MED just completed the first TIF district for the Village of Maryville. Moran said that Maryville is a solid middle class community with a strong residential base but experiences extensive retail sales leakage.
“Two thirds of the money Maryville residents spend on retail purchases is spent outside the village,” Moran said. “As a result, they generate very little in sales tax revenue.”
The focus of the district is to try to stem that outgoing tide, Moran said, and the best place to do that is on a tract of land at the intersection of I-55/70 and
“It’s a very attractive location; it’s in a population hub; it has interstate access; and a high traffic count,” Moran said. “It has a lot of things going for it. But, it’s also undermined and, in order to attract development, that undermining has to be rectified. Other metro east cities have utilized the TIF program to address undermining issues and I think this property could very well do that with the right developer.”

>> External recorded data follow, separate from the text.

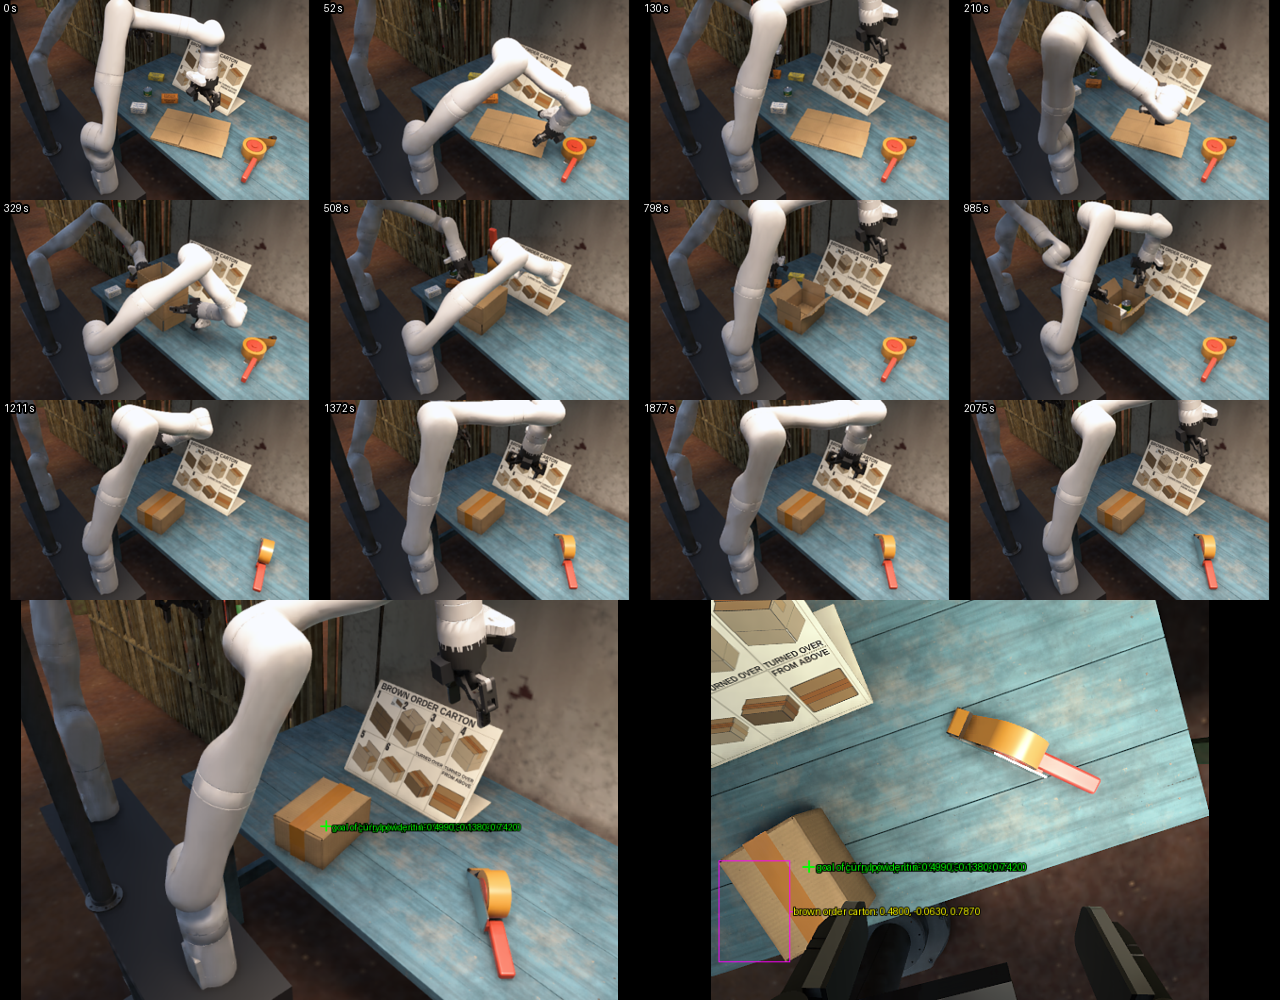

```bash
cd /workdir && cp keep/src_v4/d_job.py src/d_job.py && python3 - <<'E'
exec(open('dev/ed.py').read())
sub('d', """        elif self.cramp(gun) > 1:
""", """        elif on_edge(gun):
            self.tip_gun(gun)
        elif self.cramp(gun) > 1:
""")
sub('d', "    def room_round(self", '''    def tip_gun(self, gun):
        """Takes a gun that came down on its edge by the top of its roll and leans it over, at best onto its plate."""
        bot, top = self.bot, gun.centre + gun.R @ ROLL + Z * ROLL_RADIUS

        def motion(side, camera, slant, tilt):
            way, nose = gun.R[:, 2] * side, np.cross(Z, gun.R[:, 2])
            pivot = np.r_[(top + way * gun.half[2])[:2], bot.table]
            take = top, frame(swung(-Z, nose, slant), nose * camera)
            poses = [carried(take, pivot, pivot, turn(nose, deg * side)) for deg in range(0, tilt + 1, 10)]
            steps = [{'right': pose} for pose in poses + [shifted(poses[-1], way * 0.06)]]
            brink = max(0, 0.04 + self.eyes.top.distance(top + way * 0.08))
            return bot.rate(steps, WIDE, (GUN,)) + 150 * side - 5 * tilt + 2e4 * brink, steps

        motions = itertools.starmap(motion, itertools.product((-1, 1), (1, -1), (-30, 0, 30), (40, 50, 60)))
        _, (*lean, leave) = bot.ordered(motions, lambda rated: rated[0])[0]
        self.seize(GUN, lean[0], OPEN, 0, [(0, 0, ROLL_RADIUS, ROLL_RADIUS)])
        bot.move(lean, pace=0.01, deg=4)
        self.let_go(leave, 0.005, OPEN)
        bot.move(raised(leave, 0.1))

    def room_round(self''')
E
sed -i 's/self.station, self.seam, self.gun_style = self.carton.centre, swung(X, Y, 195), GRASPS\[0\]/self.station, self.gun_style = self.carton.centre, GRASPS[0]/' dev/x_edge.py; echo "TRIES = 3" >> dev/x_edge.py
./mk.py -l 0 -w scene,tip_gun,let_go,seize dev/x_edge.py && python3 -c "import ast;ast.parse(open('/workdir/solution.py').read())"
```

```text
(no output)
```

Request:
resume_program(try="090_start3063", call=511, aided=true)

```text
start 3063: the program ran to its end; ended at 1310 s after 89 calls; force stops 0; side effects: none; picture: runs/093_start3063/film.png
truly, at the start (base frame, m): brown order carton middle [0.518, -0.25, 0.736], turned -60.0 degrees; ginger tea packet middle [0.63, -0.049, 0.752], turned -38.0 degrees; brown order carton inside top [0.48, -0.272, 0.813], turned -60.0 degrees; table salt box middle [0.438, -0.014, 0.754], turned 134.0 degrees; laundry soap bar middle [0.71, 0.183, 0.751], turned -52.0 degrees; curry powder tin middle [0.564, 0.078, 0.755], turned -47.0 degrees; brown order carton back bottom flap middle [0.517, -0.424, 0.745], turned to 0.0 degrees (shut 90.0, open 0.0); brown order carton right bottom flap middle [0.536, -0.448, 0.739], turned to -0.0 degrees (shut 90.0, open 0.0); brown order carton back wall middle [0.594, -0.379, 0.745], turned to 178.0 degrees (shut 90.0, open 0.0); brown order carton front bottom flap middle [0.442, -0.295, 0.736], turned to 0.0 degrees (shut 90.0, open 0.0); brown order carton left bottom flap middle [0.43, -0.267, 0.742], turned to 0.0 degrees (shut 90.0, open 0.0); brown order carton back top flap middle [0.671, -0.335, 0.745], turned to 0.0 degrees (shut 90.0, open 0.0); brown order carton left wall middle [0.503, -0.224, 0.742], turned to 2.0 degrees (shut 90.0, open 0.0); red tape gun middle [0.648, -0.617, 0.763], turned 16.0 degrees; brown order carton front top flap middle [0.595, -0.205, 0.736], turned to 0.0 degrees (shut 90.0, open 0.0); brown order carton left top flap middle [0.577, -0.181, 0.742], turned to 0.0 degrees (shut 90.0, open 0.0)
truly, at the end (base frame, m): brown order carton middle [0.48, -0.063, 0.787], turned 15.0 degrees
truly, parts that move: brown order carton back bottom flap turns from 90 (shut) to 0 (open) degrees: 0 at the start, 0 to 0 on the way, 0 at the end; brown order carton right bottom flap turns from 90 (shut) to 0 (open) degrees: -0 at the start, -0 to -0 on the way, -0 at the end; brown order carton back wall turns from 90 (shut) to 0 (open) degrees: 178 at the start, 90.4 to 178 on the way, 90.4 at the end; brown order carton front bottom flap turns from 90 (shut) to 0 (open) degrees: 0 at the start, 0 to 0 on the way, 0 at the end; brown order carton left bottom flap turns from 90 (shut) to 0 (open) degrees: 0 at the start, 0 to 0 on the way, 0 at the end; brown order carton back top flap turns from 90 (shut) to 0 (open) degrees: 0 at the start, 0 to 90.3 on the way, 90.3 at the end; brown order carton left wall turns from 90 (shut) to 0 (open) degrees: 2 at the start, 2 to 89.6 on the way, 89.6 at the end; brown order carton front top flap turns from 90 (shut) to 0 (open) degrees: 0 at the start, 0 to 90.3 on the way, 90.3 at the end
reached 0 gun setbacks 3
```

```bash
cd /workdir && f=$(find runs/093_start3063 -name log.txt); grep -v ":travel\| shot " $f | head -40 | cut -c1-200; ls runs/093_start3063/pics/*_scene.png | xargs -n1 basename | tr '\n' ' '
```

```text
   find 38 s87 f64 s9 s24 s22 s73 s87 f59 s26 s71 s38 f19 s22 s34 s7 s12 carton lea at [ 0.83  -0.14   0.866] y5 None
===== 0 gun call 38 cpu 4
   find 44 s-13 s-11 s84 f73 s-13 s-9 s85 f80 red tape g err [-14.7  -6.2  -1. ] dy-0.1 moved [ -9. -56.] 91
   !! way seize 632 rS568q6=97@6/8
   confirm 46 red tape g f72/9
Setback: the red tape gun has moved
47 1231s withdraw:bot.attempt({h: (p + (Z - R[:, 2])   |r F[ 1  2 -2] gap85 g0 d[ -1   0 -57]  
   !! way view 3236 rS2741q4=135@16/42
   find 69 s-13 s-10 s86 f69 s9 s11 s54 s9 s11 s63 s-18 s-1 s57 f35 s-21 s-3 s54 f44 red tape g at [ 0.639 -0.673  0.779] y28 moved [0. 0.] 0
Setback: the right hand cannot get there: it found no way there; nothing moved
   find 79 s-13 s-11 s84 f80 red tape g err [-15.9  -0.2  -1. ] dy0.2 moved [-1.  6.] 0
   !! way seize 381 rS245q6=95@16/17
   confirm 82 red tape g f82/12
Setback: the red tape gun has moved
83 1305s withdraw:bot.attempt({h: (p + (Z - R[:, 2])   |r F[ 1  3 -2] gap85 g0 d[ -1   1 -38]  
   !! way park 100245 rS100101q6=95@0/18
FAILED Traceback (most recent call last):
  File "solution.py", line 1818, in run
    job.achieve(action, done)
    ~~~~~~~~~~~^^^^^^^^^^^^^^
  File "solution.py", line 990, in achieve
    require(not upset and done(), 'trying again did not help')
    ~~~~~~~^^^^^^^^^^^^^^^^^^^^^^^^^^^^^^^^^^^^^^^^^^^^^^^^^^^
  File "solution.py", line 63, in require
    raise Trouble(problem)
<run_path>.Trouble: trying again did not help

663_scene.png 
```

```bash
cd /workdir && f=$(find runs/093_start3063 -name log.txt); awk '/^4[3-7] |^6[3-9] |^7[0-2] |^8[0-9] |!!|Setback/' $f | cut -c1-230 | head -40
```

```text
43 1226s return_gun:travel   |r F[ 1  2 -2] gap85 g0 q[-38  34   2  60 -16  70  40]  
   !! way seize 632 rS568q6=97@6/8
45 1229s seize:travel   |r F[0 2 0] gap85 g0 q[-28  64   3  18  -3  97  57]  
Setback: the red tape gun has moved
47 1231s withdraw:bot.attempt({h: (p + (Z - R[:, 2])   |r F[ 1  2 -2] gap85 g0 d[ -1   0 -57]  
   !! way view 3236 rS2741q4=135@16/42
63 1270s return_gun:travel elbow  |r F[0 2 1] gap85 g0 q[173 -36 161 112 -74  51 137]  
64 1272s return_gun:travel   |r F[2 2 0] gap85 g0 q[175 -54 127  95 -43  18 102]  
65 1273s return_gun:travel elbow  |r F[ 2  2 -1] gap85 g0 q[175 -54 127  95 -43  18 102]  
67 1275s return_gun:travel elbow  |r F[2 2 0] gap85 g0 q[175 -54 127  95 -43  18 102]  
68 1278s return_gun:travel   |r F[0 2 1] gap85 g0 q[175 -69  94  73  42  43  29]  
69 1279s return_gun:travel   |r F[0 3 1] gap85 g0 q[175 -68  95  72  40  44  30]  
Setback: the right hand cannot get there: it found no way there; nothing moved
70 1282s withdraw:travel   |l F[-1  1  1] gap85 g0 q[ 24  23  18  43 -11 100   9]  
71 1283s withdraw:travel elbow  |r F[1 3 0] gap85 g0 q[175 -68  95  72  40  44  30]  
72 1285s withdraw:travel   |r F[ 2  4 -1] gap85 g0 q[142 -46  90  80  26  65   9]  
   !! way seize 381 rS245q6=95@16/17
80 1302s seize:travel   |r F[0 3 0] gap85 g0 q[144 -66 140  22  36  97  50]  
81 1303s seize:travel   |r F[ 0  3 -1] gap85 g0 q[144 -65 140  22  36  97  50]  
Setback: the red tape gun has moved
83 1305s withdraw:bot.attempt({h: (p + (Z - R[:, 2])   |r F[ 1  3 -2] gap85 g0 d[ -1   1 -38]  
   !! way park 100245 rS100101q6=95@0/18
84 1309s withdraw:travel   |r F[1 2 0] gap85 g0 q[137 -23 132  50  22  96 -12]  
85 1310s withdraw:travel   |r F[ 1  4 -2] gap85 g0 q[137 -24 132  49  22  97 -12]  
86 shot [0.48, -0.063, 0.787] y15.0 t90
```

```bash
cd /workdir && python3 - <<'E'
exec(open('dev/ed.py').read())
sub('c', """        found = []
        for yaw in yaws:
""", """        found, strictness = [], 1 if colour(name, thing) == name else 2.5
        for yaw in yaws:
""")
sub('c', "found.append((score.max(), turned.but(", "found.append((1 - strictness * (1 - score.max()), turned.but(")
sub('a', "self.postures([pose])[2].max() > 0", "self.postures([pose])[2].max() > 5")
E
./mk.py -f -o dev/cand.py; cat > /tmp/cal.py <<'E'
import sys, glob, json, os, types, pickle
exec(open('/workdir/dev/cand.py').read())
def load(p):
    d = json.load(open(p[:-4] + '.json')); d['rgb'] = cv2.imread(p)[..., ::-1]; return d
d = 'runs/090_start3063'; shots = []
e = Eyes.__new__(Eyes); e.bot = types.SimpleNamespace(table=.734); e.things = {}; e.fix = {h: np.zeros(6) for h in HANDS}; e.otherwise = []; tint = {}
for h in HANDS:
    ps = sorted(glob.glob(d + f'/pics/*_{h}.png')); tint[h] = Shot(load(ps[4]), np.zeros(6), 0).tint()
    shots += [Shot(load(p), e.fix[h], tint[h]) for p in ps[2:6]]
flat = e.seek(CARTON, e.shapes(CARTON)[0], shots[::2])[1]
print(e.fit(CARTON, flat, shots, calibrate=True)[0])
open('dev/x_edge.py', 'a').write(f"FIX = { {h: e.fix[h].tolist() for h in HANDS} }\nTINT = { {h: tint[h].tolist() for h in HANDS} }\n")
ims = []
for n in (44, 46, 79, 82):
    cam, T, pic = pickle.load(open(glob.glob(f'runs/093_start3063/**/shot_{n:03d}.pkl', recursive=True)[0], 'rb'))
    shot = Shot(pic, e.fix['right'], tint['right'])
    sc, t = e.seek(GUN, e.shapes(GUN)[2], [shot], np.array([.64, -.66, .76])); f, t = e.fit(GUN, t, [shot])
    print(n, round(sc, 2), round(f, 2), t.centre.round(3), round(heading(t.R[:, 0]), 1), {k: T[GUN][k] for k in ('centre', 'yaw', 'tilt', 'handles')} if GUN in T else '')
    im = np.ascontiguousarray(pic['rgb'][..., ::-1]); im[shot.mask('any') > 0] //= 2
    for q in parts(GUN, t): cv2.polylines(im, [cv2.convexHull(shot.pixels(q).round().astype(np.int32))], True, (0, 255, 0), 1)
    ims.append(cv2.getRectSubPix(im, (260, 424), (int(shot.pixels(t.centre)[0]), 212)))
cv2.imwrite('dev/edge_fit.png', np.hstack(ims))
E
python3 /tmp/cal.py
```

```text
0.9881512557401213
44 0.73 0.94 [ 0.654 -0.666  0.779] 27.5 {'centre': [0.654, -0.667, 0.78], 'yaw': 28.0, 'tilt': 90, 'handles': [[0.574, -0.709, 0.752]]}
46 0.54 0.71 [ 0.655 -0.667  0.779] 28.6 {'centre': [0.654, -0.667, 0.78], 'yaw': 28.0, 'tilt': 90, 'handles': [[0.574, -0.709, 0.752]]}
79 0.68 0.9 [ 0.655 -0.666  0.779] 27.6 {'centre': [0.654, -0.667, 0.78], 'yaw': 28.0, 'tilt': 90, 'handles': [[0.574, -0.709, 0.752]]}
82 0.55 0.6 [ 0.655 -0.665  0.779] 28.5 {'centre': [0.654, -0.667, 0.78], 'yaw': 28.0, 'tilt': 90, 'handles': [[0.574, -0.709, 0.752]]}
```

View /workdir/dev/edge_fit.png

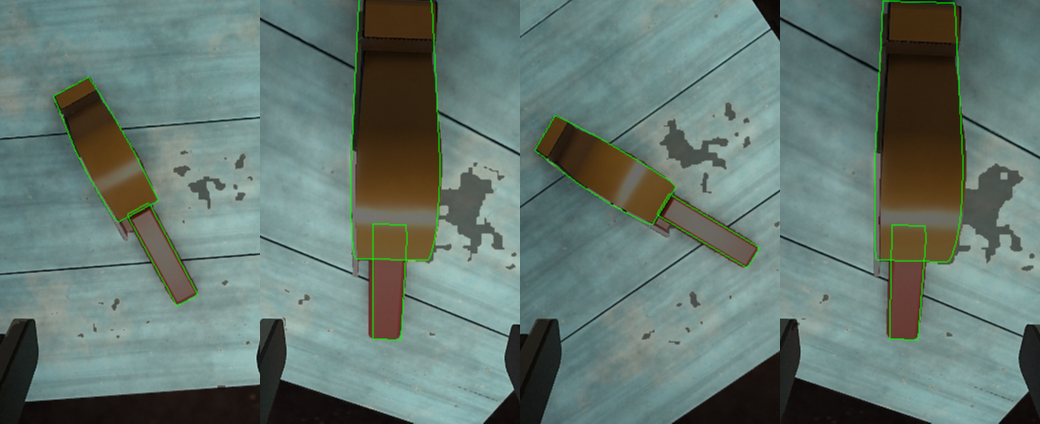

Moran said that Maryville’s TIF district is already attracting developer attention as is another client, the Village of Cahokia. There, the village is using TIF funds to make major repairs to Cargill Rd. to accommodate developments by the Louis Dreyfus Group, a French global conglomerate that’s involved in agriculture, oil, energy and commodities; and the American Milling Group which supplies equipment and engineering solutions to agricultural industries.
“Between those two developments, we’re talking more than 100 full-time jobs,” Moran said.
There’s also developer interest in the former Parks College property that has been vacant since St. Louis University closed it and moved its aviation school to its St. Louis campus in the 1990s.
“There are some things on the horizon at Parks College that are going to surprise a lot of folks in Southwestern Illinois,” Moran said.
He’s also working on a new TIF District in Cahokia consisting of the former Bob Brockland GMC property at the intersection of Camp Jackson Rd. and I-255. Brockland closed its doors in Cahokia last year and moved to a site in Columbia, Ill. That left a big hole in the sales tax revenue of the village but, through the use of TIF, they were able to attract Vanguard Truck Centers to the property. Vanguard Truck Centers sells and services Volvo, Mack and Isuzu trucks at 12 locations spread over 4 states. They will be moving their St. Louis operations from the corner of Chouteau and Jefferson in St. Louis to the Cahokia site.
“This is going to be a huge boost for the village,” Moran said. “There are 70 jobs associated with it in addition to substantial sales tax revenues that will help fill the void left by the departure of Brockland GMC.”
While TIF is a very useful tool in many instances, it’s not the only one available to Illinois municipalities, according to Moran. Last year he assisted the villages of Hamel to establish a business district to fund the extension of utilities to service a new Love’s Travel Stop along I-55--something the village could never afford to do on its own, Moran said.
And MED was called in by multiple municipalities to prepare applications for enterprise zones. One of the zones was in Clinton County and two were in Madison and St. Clair Counties. He prepared an application for a new zone that will include the municipalities of Highland, St. Jacob, Troy, Maryville, Glen Carbon, and Collinsville and another one for Fairmont City, Brooklyn and Caseyville. Moran said that the Illinois Dept. of Commerce and Economic Opportunity is expected to award the zones in September and the winners will become operational January 1, 2016.